One of the best things about medical marijuana is that it is an all around wonderful ailment against a lot of illnesses out there. However, due to the fact it has been stigmatized for decades, people would resort to less appealing options of the pharmaceutical variety. You see, Vicodin and Oxycontin are killing people in the US on a daily basis. 46 lives a day are ended by overdose with the mentioned opiates. Yet, both medications remain legal, free to pursue their killing spree. But wouldn’t it be wonderful if we could use marijuana to combat opioid addiction or better yet – opioid related deaths?

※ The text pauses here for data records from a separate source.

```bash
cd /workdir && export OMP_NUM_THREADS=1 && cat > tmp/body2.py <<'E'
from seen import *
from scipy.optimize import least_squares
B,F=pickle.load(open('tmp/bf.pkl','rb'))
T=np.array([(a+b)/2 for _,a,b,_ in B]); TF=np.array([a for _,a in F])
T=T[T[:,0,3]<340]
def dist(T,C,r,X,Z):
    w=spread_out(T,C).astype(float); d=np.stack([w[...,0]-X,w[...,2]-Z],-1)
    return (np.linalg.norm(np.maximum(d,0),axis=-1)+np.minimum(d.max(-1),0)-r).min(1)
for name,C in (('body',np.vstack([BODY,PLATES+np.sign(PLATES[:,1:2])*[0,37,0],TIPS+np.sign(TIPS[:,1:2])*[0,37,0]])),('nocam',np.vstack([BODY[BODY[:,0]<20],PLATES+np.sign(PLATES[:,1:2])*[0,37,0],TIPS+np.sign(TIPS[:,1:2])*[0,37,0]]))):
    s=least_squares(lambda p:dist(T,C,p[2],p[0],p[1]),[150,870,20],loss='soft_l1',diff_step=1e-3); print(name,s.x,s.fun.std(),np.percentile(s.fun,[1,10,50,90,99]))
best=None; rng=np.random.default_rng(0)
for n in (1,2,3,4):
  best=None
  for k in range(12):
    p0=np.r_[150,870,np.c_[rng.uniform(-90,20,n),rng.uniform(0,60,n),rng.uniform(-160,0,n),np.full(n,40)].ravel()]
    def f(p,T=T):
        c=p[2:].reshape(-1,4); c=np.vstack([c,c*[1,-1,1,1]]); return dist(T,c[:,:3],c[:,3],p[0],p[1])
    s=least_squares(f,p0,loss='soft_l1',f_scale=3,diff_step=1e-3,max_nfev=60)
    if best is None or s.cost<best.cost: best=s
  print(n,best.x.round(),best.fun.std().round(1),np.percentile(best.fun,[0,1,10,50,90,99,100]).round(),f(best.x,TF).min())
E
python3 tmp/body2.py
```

A New Study Confirms What We Suspected
A study came out recently and the findings were astonishing. It seems that US states that have medical marijuana dispensaries have witnessed a huge decrease in opioid related deaths. It makes sense. If you have the choice between chugging Vicodin, Oxycontin and consuming marijuana in one form or another, you would probably align with the former. So that is why this is good news. Marijuana is not only a confident ailment but it also gives people another chance at life.
The study was conducted by the RAND Corporation with researchers from UC Irvine. This research was kind of motivated by the last year’s report, which claimed that between 1999 and 2010, opioid related deaths declined by over 24%. Naturally, this specifically refers to states that have legalized medical marijuana and have allowed for it to be sold in licensed medical marijuana dispensaries. The thing with this report is that nobody is claiming that people are actually taking marijuana instead of Vicodin and Oxycontin. An entirely different research would have to be made to come up with results for that.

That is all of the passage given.